Жизнь сначала (Успенская) - страница 31

Надо же: «Картинка тебе запомнилась»! «Картинка»! — страшнее приговора быть не может.

Зверюга принесла пачку отпечатанных листков, соединённых большой скрепкой, разделила на три части.

— Вот Валере, вот Рыбке. А это тебе. Даю две недели на решение всех задач: иначе не успеем подготовиться. За теорию не беспокоюсь, теорию я в вас вбила.

Я понял, что пора уходить.

Часы позабыл дома и понятия не имел, сколько сейчас времени, ясно одно, за окном — ночь. Июньская короткая ночь.


И я шагнул в эту ночь, неся под мышкой тугую «трубку» с задачами. Выбор сделан: я буду учёным. Если моя «Старуха» — неудача и с точки зрения Зверюги, и с точки зрения Тоши, о чём может идти речь?

Выбор сделан, а у меня не попадает зуб на зуб, заплетаюсь ногами, как пьяный. Я снова один на один с Тошей. Острыми углами плечи, родинка под ключицей… Злобой уничтожено лицо. Разве Тоша может быть злой? Она меня ненавидит!

Улица бела. В свете, в грозе, в беге по сегодняшнему дню я не замечал, а сейчас по контрасту с беззвёздной ночью белизна ослепила. Тополиный пух мягко устилает асфальт, виснет в воздухе, и я буквально продираюсь сквозь него к автобусной остановке. Он высветлил деревья. Декорация — не жизнь. Нет, так нельзя придумать. Такое может быть только в жизни.

Тошины глаза. Тошины губы. Тошины плечи — углами. Над белизной. В белизне.

На автобусной остановке — ещё четверо, но, мне кажется, я совсем один в мире. Только меня-то два. Первый не может без Тоши: без неё он беспомощен и слаб, уныл и глуп. Первого всё время лихорадит: то прожаривает насквозь пылом греха и дерзости, то проскваживает унижением и тоской. А второй… сам решил свою жизнь и спокоен, как тополиный пух, как ночь и поляна лютиков.
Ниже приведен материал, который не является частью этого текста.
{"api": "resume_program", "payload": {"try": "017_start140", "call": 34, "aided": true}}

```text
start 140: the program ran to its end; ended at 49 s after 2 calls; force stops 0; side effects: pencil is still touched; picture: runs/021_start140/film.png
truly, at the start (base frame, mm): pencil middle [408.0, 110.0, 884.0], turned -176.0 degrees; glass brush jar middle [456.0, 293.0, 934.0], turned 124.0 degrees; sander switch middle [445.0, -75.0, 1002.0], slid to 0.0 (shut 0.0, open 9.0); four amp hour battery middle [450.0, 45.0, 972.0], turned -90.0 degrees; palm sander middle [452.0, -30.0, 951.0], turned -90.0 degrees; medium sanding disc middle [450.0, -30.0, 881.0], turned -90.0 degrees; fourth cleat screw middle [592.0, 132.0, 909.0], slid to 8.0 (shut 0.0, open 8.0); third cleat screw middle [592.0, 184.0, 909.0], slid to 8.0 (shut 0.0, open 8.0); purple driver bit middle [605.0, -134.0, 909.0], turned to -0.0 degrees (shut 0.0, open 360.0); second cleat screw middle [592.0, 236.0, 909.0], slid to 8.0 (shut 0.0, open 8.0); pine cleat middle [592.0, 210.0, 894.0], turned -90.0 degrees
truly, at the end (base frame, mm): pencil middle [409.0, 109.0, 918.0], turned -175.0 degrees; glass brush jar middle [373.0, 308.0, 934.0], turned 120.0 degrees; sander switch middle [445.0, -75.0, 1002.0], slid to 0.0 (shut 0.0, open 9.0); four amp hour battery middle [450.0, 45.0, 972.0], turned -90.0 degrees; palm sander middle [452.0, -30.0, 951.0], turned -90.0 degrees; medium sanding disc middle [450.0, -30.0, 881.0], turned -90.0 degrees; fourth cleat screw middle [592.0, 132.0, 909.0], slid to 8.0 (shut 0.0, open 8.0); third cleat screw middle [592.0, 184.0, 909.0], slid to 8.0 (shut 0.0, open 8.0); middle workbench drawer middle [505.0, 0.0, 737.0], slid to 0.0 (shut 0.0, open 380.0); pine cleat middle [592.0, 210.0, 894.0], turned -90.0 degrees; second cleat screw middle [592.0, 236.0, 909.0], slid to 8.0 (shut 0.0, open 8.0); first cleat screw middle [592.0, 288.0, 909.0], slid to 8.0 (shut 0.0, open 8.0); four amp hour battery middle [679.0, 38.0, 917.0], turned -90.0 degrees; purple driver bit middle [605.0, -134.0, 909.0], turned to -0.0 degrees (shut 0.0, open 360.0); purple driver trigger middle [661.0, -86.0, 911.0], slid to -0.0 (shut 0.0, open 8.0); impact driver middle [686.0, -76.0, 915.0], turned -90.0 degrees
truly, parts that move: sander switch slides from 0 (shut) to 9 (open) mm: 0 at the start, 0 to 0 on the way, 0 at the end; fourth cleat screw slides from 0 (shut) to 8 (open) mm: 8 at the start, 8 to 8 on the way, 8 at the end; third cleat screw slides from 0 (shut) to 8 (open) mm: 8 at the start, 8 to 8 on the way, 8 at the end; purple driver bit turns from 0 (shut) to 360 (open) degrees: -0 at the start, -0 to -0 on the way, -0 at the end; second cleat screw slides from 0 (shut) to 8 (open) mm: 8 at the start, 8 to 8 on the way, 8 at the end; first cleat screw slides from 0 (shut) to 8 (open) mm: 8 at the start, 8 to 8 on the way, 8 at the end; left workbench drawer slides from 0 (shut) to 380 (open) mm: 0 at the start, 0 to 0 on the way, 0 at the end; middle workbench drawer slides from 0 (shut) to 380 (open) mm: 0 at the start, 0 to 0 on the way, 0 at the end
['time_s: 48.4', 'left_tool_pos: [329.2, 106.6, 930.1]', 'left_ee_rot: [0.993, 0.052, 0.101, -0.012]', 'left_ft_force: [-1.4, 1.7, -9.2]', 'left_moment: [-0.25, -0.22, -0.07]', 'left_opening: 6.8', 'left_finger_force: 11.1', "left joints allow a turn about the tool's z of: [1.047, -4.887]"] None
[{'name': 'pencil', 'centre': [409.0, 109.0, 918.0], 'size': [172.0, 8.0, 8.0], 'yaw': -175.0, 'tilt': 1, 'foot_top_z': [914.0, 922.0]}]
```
Может быть, если бы в эту тополиную, душную ночь я доверился спокойствию своего второго «я» и поехал домой, если бы поднял это «я» выше скорби на Тошином лице, своё самолюбие поднял бы над не дающейся мне тайной Тошиной души, вся моя и Тошина жизнь сложились бы иначе.

Но в этом-то и тайна судьбы.

В сказках детства были три дороги. Налево пойдёшь — коня потеряешь, направо пойдёшь — чудовища и злые люди погубят тебя, прямо пойдёшь — примешь смертный бой. Я плакал в детстве: по какой же дороге идти, если везде худо?!

Сейчас, на остановке, подставляю пуху лицо. Пух щекочет, припадает ко мне щедрым теплом — спастись от смерти, задержаться в жизни, не пасть под ноги прохожим и машинам. Что тщится подсказать? Какую дорогу?

«Уйди. И никогда не приходи ко мне!»

Я всё вру. Какое «я спокоен»?! Меня лихорадит. И, когда приходит, наконец, поздний, наверное, последний автобус, я, обсыпанный тополиным пухом, соединённый с ним и с беззвёздной, безлунной ночью, окончательно теряю своё спокойное «я». Глотаю и никак не могу проглотить ком, заткнувший дыхание, пытаюсь и никак не могу усмирить сорвавшееся в бешеный галоп сердце. Я не выхожу у метро, которое вывезло бы меня к дому, к безмятежной чёткой жизни учёного, я еду до конечной остановки, от которой мне ещё топать и топать до Тоши — минут тридцать, ближе автобус не подвезёт, но я выхожу на конечной и под оглушающий меня грохот сердца бегу к Голубиной улице. И, наконец, возношусь на своё законное место, на взгорок под её окном. Только теперь перевожу дыхание. А когда перевожу, слышу не Тошин — Зверюгин голос: «Ты больше математик, чем художник».